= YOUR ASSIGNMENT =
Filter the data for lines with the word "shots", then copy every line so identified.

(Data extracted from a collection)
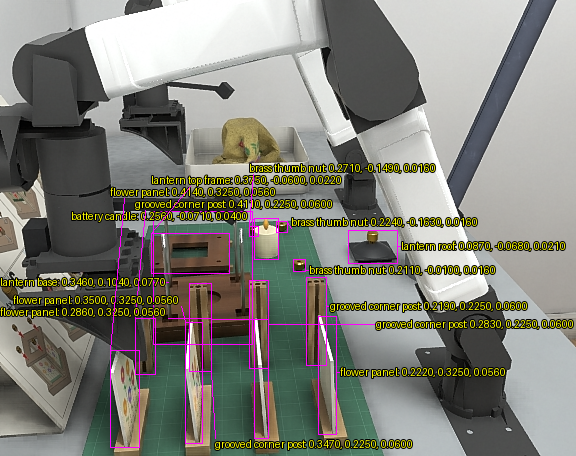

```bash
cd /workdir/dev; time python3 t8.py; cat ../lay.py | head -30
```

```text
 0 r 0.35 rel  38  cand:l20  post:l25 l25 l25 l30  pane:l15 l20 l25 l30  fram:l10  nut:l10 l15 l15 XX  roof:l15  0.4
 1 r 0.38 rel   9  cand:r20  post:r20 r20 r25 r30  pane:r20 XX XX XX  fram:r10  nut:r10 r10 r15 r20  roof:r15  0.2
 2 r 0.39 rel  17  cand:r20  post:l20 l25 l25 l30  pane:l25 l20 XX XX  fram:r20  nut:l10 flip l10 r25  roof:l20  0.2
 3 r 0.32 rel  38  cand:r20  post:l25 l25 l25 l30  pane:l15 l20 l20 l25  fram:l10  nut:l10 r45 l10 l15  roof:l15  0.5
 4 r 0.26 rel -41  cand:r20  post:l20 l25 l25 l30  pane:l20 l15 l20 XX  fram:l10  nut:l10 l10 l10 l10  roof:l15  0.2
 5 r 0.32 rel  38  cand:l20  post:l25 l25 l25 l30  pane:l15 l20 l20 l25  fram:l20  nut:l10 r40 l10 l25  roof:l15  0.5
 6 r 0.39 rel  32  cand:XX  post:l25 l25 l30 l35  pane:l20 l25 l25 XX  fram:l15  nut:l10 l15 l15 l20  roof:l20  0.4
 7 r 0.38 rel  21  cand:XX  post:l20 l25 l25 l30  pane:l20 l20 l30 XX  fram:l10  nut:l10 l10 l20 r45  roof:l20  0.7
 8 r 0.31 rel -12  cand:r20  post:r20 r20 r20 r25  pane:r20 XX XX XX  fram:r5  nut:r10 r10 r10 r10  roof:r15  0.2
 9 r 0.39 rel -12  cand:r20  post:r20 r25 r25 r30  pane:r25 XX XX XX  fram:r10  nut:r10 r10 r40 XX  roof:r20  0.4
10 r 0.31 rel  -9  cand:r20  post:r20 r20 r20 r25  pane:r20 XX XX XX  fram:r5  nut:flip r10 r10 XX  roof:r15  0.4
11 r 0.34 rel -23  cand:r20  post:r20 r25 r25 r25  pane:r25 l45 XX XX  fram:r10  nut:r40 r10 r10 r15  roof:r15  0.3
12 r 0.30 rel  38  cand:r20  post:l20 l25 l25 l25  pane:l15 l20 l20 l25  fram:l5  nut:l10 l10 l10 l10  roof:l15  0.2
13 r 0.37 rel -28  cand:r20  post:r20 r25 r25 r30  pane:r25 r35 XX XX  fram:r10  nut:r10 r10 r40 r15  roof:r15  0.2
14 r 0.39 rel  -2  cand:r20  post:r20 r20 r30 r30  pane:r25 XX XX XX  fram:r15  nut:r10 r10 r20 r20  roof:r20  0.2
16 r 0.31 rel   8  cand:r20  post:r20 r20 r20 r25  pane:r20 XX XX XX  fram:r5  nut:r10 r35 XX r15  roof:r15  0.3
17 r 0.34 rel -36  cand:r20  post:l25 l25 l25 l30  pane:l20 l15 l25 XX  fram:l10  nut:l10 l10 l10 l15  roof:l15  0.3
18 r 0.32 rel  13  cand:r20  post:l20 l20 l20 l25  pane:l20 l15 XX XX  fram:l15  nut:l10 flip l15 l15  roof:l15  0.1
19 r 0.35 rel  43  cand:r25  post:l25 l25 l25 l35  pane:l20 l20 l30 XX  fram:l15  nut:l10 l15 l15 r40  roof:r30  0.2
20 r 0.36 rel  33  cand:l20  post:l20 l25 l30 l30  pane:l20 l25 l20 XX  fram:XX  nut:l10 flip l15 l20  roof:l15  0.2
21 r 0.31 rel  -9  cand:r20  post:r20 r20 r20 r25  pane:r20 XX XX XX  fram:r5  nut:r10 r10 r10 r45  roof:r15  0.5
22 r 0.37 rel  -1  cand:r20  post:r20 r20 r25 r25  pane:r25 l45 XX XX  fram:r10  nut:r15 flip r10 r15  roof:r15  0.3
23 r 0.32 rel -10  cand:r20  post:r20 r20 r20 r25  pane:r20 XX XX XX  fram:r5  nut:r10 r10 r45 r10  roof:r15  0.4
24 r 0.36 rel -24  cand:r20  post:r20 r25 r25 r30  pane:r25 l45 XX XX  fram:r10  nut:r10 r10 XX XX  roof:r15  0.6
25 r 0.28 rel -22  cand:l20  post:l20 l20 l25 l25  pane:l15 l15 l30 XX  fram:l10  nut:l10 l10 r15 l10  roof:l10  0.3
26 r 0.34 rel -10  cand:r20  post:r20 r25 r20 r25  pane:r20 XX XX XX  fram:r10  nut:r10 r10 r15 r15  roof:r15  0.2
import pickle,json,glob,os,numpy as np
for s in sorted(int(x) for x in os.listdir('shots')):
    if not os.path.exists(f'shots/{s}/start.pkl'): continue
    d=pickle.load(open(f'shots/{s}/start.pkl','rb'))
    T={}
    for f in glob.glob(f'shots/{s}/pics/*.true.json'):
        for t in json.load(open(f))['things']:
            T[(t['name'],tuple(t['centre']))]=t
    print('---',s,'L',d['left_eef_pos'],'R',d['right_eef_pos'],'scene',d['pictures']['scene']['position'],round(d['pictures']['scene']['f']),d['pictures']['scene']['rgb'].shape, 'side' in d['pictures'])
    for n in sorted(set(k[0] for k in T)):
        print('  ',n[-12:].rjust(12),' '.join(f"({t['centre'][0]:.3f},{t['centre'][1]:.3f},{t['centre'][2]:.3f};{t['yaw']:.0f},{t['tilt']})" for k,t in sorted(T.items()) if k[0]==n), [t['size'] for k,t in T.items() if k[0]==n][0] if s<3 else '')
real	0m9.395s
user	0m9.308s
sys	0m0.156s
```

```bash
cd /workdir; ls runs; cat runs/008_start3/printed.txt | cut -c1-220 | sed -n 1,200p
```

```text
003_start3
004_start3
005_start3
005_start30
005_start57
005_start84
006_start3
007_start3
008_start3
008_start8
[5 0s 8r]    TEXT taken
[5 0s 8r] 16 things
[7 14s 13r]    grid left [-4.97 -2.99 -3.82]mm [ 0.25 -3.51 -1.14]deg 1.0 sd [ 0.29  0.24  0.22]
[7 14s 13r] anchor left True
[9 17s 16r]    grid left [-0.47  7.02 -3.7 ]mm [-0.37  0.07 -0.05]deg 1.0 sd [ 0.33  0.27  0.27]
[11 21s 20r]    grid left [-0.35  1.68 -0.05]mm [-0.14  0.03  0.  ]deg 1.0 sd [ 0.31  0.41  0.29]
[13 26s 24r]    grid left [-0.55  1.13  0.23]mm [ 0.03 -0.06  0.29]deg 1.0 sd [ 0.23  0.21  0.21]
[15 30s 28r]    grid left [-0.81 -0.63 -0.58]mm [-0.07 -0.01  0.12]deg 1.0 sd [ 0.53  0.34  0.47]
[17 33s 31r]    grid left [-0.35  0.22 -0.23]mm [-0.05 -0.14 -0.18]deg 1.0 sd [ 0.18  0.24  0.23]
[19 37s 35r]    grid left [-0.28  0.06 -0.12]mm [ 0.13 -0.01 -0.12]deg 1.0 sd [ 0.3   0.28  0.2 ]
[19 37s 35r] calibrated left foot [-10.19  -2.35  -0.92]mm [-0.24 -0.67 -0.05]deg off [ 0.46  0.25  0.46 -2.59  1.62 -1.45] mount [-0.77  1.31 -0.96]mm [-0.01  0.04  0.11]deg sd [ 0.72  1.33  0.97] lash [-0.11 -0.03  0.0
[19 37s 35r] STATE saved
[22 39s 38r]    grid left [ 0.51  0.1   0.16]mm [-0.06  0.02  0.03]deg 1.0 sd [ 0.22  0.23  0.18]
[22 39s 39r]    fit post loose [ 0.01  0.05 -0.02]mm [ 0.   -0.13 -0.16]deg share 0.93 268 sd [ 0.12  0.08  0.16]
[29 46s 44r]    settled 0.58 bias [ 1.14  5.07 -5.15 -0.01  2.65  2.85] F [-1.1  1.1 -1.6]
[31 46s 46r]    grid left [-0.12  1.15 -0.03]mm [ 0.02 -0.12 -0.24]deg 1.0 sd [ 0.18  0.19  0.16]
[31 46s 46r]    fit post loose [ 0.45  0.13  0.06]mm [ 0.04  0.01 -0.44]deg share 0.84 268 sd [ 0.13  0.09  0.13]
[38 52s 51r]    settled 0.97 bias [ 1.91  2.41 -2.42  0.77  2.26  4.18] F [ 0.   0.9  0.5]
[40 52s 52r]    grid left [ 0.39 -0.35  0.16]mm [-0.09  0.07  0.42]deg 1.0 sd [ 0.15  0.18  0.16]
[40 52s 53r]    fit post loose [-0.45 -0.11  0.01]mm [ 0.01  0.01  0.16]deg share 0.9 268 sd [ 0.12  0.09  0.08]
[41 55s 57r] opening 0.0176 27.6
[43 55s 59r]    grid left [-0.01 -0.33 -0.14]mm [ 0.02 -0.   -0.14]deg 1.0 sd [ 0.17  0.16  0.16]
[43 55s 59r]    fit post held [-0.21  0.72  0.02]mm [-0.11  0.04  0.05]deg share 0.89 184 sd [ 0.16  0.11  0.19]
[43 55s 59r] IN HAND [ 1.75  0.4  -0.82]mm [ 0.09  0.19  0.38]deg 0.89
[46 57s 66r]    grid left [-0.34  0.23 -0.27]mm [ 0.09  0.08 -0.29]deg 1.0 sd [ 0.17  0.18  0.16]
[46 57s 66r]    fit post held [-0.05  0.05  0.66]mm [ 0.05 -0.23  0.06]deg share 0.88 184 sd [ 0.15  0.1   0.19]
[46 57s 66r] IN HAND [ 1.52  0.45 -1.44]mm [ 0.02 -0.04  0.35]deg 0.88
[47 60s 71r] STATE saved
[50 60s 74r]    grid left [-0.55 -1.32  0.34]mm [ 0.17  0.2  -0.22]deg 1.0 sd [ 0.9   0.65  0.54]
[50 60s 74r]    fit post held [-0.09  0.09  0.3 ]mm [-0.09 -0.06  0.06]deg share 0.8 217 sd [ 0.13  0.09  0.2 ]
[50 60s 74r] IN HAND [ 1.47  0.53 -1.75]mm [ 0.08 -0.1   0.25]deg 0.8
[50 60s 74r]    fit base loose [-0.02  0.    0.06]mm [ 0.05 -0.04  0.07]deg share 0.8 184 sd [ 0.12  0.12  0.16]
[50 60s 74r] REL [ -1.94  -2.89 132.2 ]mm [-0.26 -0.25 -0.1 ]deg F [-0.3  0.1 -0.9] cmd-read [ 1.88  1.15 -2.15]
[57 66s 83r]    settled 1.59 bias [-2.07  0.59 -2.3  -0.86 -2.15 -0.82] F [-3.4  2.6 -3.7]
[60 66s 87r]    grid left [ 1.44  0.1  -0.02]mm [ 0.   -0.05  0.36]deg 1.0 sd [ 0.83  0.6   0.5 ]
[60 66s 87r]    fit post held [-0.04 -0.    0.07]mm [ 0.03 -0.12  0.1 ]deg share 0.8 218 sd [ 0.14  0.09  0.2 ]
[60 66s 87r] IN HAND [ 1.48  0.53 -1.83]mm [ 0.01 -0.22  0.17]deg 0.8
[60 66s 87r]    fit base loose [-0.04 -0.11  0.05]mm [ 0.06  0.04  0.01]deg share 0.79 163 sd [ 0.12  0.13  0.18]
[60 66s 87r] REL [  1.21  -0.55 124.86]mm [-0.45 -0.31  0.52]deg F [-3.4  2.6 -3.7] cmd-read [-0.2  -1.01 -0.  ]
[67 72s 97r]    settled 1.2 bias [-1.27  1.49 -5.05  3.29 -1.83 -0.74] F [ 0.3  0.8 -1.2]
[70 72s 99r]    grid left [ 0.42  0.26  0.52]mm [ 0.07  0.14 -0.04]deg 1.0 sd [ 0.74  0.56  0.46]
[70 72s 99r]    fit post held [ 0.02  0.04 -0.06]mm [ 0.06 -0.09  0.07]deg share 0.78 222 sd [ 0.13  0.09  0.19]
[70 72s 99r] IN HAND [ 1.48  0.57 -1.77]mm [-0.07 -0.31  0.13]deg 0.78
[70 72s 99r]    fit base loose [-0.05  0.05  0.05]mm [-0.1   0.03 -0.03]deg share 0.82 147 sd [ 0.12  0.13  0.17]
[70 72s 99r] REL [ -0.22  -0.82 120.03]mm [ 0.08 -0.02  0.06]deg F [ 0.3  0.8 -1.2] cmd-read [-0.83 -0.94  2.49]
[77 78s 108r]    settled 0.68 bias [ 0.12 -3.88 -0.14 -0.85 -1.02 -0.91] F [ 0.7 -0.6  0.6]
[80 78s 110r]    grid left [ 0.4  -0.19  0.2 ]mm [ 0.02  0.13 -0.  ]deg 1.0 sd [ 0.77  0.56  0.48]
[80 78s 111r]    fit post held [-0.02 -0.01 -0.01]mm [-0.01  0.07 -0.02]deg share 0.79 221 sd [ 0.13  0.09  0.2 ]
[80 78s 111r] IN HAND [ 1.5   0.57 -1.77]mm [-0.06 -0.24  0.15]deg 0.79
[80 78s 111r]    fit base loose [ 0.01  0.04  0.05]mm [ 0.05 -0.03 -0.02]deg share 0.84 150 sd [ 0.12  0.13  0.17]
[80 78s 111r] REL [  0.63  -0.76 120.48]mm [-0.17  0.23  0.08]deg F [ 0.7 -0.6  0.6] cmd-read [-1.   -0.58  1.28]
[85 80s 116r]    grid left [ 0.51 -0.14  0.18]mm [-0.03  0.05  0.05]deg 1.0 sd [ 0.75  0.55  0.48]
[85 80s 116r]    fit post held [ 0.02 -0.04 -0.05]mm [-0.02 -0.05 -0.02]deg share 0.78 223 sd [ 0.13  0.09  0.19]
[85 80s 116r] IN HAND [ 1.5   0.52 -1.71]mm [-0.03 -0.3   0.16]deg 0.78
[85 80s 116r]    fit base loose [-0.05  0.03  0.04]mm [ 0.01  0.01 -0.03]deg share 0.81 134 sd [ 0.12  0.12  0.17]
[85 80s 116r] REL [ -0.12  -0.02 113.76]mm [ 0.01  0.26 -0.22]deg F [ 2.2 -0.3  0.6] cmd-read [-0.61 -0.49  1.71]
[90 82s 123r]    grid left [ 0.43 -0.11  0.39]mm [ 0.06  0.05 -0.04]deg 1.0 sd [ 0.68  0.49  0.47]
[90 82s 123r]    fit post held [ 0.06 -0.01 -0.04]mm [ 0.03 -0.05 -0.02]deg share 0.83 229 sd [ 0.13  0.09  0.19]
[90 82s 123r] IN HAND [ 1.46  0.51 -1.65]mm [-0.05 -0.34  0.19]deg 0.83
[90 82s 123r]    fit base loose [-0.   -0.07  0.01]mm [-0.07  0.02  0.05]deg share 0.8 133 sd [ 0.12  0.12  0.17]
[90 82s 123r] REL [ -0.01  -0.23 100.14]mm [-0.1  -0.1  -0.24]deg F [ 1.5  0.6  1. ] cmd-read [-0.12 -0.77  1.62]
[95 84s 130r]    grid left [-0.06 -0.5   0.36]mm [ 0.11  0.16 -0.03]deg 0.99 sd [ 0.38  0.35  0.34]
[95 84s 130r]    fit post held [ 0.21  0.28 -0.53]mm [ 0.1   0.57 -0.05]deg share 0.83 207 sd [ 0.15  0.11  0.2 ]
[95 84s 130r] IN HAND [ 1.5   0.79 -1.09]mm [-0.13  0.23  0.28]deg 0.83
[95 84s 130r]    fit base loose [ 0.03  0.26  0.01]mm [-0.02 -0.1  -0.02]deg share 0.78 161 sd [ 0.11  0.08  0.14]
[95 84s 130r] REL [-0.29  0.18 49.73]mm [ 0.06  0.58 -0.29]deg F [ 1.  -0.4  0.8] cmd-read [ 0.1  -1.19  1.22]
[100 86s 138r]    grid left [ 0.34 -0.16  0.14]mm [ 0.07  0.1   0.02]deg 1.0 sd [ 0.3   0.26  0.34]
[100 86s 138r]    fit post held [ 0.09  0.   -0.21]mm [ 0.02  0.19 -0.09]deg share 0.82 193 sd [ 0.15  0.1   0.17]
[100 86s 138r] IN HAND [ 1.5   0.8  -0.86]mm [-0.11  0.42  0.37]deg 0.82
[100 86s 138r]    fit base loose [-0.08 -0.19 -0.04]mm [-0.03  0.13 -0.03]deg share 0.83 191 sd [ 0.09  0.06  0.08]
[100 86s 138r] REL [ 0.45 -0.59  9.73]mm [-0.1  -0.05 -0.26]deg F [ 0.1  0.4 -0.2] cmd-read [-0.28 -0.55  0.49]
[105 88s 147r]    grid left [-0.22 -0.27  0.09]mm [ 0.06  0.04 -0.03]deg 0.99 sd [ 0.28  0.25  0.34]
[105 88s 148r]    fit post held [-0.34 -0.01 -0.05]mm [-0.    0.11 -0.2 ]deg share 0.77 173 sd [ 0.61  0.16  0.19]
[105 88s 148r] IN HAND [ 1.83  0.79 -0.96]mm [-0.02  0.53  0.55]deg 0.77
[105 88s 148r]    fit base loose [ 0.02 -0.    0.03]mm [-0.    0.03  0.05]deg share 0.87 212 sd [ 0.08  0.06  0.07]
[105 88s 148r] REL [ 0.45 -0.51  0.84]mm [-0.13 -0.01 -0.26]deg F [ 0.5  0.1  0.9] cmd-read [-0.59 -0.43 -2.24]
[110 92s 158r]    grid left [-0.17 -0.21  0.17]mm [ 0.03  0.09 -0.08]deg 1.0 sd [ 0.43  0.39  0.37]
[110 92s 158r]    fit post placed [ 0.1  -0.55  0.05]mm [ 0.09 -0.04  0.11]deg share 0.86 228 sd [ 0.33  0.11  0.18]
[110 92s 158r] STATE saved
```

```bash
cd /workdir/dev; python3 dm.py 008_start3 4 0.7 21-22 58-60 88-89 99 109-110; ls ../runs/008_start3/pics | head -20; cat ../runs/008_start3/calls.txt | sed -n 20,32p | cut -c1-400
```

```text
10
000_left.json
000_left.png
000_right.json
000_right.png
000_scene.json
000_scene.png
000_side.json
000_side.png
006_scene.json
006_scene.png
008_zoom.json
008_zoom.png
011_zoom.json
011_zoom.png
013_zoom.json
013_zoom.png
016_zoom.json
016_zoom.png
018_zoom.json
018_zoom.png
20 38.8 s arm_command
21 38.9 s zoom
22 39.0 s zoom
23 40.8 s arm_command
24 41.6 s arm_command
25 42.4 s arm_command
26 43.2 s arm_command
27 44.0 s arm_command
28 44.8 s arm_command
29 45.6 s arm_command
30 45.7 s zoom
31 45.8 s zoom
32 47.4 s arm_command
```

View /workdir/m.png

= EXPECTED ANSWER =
for s in sorted(int(x) for x in os.listdir('shots')):
    if not os.path.exists(f'shots/{s}/start.pkl'): continue
    d=pickle.load(open(f'shots/{s}/start.pkl','rb'))
    for f in glob.glob(f'shots/{s}/pics/*.true.json'):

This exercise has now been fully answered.